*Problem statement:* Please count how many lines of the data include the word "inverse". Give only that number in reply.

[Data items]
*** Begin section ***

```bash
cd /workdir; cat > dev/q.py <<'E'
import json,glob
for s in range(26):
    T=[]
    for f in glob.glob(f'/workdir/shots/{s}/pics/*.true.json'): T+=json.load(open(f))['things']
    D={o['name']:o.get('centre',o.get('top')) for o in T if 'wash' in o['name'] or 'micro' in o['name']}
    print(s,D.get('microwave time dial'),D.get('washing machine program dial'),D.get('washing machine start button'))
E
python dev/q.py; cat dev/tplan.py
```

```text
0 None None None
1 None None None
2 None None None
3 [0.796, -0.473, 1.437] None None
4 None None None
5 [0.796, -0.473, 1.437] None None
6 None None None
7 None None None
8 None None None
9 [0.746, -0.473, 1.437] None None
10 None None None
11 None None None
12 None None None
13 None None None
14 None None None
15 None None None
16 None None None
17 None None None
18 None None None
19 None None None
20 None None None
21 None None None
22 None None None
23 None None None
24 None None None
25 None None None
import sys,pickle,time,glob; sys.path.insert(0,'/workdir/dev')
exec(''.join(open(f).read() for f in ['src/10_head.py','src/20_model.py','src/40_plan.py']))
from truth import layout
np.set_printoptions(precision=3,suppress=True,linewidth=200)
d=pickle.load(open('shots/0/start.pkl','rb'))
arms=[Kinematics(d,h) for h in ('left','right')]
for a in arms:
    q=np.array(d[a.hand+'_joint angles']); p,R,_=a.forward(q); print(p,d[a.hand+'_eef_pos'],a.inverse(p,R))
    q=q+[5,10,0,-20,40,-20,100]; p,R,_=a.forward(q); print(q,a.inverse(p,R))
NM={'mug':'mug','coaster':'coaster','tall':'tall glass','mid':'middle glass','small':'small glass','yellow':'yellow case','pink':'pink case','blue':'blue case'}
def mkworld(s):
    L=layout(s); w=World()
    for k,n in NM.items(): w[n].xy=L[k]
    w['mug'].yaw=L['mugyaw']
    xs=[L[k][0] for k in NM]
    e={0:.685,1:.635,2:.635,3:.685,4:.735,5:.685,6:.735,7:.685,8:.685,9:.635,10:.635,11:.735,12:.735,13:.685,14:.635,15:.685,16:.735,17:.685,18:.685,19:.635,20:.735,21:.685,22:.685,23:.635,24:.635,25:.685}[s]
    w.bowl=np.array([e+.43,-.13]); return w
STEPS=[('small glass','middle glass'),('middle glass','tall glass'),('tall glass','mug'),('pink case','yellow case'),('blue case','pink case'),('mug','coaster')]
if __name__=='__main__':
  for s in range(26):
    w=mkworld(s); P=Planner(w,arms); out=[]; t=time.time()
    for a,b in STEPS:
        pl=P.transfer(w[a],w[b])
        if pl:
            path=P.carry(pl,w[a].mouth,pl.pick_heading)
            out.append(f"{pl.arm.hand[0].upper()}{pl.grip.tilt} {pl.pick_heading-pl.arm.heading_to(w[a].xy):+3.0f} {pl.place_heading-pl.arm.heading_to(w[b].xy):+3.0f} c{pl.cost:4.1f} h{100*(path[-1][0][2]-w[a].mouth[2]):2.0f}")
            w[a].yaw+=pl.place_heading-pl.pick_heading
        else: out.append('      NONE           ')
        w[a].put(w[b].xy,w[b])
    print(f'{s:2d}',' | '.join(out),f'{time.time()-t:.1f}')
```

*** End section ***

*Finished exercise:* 2